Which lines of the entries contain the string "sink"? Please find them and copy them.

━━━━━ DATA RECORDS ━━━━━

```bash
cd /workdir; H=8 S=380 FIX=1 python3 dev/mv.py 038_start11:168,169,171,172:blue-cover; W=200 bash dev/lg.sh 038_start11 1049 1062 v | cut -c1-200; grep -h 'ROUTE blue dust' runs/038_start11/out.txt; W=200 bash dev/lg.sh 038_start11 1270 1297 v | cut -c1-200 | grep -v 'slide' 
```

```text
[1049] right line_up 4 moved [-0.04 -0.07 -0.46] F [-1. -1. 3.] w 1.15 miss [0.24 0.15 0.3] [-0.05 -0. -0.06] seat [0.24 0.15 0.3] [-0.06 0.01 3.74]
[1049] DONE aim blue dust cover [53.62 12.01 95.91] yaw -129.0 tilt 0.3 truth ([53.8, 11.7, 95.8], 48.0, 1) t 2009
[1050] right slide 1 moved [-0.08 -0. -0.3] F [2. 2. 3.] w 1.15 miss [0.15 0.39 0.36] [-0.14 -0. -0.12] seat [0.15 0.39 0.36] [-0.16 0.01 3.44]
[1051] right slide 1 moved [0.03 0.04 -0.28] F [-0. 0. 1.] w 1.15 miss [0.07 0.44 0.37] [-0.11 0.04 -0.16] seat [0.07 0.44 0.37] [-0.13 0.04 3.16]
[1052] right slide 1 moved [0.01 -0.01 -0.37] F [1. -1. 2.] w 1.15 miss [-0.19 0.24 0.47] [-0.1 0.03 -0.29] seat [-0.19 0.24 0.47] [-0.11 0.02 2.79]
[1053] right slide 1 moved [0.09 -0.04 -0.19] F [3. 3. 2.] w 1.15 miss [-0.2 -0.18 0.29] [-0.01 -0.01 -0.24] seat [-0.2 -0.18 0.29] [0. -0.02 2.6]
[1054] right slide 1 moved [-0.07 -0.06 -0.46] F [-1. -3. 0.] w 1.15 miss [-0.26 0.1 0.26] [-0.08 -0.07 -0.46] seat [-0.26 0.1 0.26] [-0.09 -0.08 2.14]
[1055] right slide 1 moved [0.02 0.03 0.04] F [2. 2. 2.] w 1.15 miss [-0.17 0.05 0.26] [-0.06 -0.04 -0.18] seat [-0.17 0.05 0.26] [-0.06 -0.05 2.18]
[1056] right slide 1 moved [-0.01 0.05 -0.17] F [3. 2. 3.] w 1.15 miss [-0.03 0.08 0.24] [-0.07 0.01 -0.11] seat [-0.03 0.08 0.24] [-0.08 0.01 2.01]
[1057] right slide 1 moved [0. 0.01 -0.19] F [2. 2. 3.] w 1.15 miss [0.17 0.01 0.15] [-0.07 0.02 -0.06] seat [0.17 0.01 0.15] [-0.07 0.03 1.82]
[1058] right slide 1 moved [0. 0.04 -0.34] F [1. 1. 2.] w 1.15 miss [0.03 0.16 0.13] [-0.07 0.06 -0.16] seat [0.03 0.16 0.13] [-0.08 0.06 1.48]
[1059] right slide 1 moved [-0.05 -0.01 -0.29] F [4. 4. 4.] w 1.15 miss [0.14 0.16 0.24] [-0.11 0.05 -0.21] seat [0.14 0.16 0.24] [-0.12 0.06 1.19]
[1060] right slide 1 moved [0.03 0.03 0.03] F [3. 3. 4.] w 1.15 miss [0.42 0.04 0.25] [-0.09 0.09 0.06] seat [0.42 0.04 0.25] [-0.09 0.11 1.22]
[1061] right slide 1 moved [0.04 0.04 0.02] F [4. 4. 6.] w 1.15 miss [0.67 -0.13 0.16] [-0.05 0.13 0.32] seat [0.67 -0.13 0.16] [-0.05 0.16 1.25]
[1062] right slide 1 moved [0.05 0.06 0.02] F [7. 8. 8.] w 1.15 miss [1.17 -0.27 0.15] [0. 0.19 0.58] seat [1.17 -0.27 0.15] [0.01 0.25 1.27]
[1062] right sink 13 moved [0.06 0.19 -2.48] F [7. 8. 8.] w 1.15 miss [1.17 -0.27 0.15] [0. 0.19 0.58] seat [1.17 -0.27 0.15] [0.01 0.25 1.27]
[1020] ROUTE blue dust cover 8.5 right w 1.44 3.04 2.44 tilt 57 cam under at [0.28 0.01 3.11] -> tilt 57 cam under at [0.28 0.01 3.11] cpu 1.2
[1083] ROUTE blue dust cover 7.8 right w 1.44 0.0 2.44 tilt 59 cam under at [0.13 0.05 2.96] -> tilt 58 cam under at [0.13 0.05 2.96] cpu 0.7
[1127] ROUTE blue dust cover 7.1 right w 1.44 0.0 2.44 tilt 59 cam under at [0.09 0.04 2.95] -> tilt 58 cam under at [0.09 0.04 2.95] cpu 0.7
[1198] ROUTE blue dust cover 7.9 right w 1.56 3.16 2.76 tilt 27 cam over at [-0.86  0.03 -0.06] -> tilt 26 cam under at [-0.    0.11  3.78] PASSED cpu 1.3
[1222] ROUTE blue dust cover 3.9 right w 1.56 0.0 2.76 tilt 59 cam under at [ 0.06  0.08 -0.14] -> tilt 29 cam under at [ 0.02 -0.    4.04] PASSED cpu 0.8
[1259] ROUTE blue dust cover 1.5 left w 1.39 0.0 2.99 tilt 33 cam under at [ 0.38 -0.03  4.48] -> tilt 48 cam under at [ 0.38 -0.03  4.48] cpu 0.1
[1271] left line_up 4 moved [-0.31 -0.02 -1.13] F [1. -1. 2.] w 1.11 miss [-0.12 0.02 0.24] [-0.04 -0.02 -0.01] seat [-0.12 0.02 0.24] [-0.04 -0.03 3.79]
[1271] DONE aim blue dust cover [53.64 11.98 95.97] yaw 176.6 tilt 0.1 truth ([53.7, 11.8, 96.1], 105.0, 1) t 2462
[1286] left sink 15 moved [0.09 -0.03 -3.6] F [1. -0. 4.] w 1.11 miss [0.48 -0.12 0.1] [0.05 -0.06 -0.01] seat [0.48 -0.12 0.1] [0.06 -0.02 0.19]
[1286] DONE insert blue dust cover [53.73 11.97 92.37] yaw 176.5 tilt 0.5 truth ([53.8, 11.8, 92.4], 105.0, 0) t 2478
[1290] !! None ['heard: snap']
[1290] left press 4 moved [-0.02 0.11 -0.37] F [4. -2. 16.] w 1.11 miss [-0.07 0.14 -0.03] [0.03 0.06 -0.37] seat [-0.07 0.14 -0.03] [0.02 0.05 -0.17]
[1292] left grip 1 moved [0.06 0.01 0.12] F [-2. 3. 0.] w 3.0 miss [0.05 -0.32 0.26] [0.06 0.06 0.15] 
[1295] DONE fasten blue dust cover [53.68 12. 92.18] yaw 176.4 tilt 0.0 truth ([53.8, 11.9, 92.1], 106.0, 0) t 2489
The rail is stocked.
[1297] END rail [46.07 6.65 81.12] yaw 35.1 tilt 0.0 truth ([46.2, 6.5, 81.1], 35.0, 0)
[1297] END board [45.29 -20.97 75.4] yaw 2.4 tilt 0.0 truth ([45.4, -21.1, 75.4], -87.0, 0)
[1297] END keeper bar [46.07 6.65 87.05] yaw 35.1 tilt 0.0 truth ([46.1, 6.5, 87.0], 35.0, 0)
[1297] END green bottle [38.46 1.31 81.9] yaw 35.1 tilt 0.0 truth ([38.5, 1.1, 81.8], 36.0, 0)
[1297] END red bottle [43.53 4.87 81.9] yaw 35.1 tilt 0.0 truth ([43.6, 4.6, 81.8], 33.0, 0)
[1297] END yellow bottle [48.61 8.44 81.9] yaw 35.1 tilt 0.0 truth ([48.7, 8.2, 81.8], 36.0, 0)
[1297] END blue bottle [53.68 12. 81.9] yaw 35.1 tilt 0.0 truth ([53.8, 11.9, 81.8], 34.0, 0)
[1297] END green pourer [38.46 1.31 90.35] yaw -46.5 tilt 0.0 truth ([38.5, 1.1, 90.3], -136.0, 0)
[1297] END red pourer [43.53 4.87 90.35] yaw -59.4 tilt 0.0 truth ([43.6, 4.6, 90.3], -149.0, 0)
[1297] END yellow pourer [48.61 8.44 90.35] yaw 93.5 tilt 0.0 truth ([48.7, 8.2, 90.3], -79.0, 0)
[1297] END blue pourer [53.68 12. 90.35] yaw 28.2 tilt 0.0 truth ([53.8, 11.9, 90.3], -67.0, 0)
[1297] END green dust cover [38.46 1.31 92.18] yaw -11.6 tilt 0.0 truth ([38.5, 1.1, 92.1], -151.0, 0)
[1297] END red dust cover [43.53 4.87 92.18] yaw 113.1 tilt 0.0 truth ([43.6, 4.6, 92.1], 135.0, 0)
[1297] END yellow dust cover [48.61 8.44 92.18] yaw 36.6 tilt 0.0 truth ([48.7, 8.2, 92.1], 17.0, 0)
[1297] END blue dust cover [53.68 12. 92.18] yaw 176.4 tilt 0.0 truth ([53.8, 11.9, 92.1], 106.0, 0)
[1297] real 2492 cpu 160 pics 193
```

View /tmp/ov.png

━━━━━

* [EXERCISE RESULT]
[1062] right sink 13 moved [0.06 0.19 -2.48] F [7. 8. 8.] w 1.15 miss [1.17 -0.27 0.15] [0. 0.19 0.58] seat [1.17 -0.27 0.15] [0.01 0.25 1.27]
[1286] left sink 15 moved [0.09 -0.03 -3.6] F [1. -0. 4.] w 1.11 miss [0.48 -0.12 0.1] [0.05 -0.06 -0.01] seat [0.48 -0.12 0.1] [0.06 -0.02 0.19]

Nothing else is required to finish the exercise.